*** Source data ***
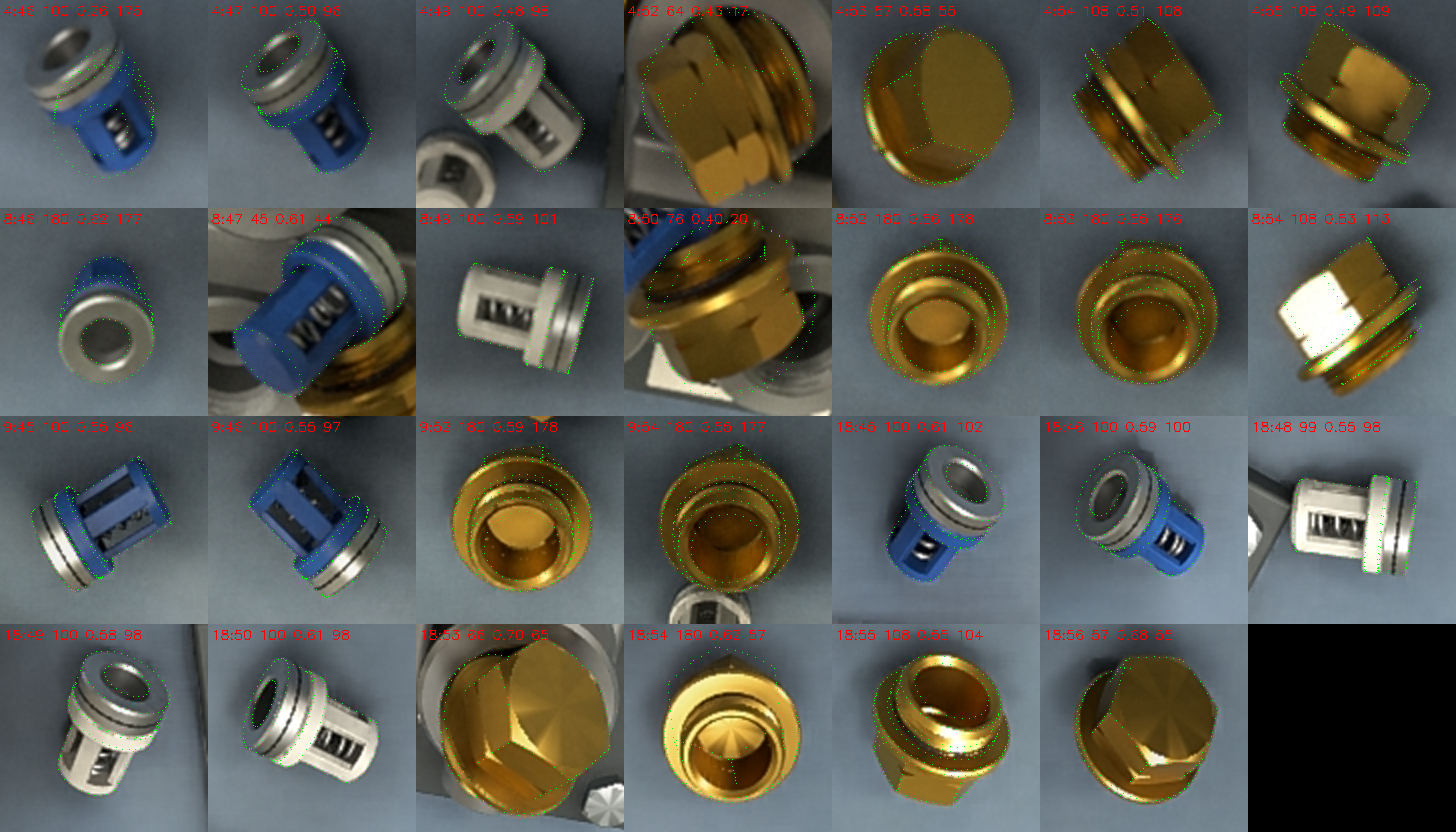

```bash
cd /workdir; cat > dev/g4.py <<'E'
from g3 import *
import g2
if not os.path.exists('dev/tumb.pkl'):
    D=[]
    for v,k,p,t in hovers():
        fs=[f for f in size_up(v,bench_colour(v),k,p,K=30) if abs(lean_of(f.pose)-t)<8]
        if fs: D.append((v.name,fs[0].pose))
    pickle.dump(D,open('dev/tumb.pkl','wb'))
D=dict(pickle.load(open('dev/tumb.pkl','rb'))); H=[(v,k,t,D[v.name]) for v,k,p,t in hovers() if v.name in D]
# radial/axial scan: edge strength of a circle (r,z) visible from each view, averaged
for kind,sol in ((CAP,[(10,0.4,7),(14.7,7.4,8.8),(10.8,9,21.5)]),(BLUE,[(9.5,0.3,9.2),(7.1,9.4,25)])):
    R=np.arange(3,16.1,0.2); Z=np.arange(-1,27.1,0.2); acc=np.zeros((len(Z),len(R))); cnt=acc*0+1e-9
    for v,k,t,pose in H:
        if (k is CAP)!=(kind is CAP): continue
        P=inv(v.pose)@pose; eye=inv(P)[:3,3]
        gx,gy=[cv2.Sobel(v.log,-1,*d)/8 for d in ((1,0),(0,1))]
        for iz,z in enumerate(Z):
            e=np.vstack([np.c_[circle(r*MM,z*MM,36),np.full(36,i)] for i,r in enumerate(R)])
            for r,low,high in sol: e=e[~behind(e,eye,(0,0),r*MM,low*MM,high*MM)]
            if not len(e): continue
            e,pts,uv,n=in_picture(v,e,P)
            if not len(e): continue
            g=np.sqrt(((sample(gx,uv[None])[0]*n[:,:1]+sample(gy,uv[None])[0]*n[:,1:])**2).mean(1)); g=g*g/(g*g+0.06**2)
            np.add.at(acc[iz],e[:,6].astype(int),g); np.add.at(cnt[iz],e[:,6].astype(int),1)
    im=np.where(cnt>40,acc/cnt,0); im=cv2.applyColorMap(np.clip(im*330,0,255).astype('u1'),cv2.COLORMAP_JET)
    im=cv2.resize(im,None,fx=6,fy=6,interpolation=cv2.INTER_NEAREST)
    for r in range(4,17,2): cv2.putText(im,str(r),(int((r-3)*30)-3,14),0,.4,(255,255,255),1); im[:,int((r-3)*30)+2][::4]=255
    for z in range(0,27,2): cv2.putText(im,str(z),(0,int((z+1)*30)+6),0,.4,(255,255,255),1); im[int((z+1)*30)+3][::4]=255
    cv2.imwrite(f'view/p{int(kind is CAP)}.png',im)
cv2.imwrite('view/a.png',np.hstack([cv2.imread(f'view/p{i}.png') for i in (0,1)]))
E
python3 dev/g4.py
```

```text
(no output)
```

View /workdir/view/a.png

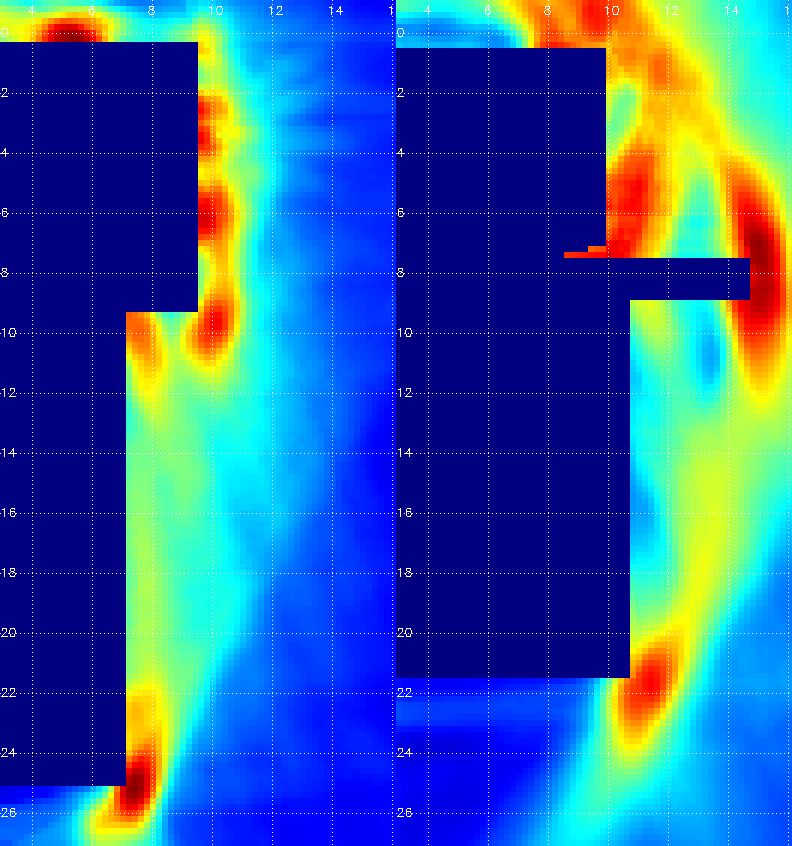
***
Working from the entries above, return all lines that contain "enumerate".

        for iz,z in enumerate(Z):
            e=np.vstack([np.c_[circle(r*MM,z*MM,36),np.full(36,i)] for i,r in enumerate(R)])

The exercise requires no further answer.